In tegenstelling tot bij het beroep op huurprijsverlaging vanwege een gebrek, kan een beroep op onvoorziene omstandigheden niet contractueel worden uitgesloten. Sterker nog, het beroep op onvoorziene omstandigheden kan een beroep op een beperkende ROZ-voorwaarde aan de kant zetten, waardoor een huurprijsvermindering wel mogelijk is.
Er wordt daarbij uitgegaan van de gedachte dat de onvoorziene pandemie het contract uit evenwicht heeft gebracht. De rechter herstelt dat evenwicht dan weer, maar daaruit volgt dan meteen dat de rechter niet geneigd is om het probleem in zijn geheel bij de verhuurder neer te leggen. Wanneer de zaak op last van de overheidsmaatregelen gesloten is, gaat de rechter vaak voor en 50/50 verdeling. Wanneer het generen van omzet weer mogelijk is, wordt vaak een lagere korting vastgesteld van bijvoorbeeld 35% of 25%. Ook geldt in het algemeen dat een huurder die al voor de pandemie achter was met betalen deze betalingen gewoon onverkort zal moeten voldoen. Corona levert niet met terugwerkende kracht een voordeel op.

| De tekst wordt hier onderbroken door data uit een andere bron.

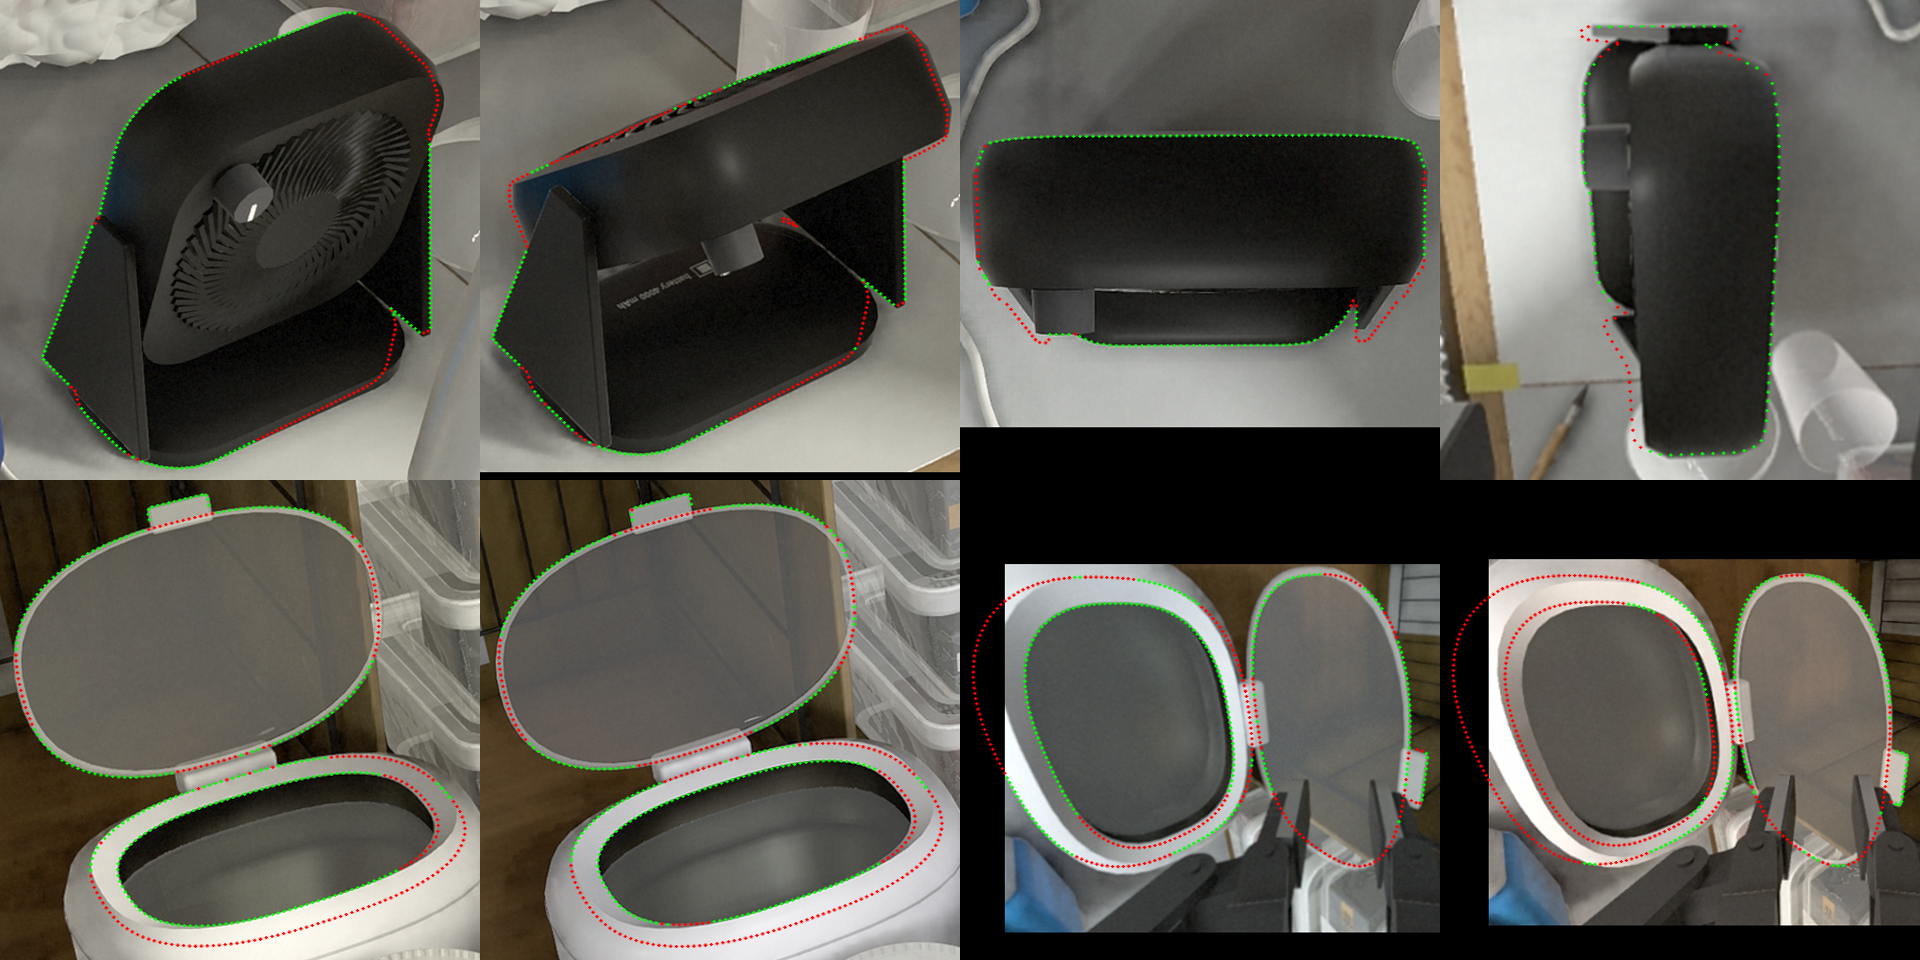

Belangrijk is overigens wel dat een huurder zijn omzetverlies voldoende onderbouwt. Wanneer dat niet gebeurt dan loopt de huurder het risico dat de rechter geen gevolgen verbindt aan de onvoorziene omstandigheden of slechts een beperkte korting geeft.
Ook de verhuurder die wil betogen dat hij door het niet betalen van de volledige huur in de problemen komt zal dit moeten onderbouwen.
Het verdient aanbeveling dat huurders die in de problemen zijn gekomen met het betalen van de huur met hun verhuurder in gesprek gaan en er onderling uitkomen. Een huurder kan ook een redelijk voorstel doen en dit ongeacht de reactie van de verhuurder uitvoeren. In veel gevallen komt het dan tot een procedure, maar daarbij ligt het niet voor de hand dat een rechter niets met de gevolgen van de coronacrisis doet. Het lijkt in die zin voordeliger voor een verhuurder om mee te werken aan een redelijk voorstel. Een redelijk voorstel is niet een verzoek om alle huur kwijt te schelden. Hoe nijpend de situatie ook is, rechters wijzen een kwijtschelding categorisch af en verdelen de pijn steeds over beide partijen.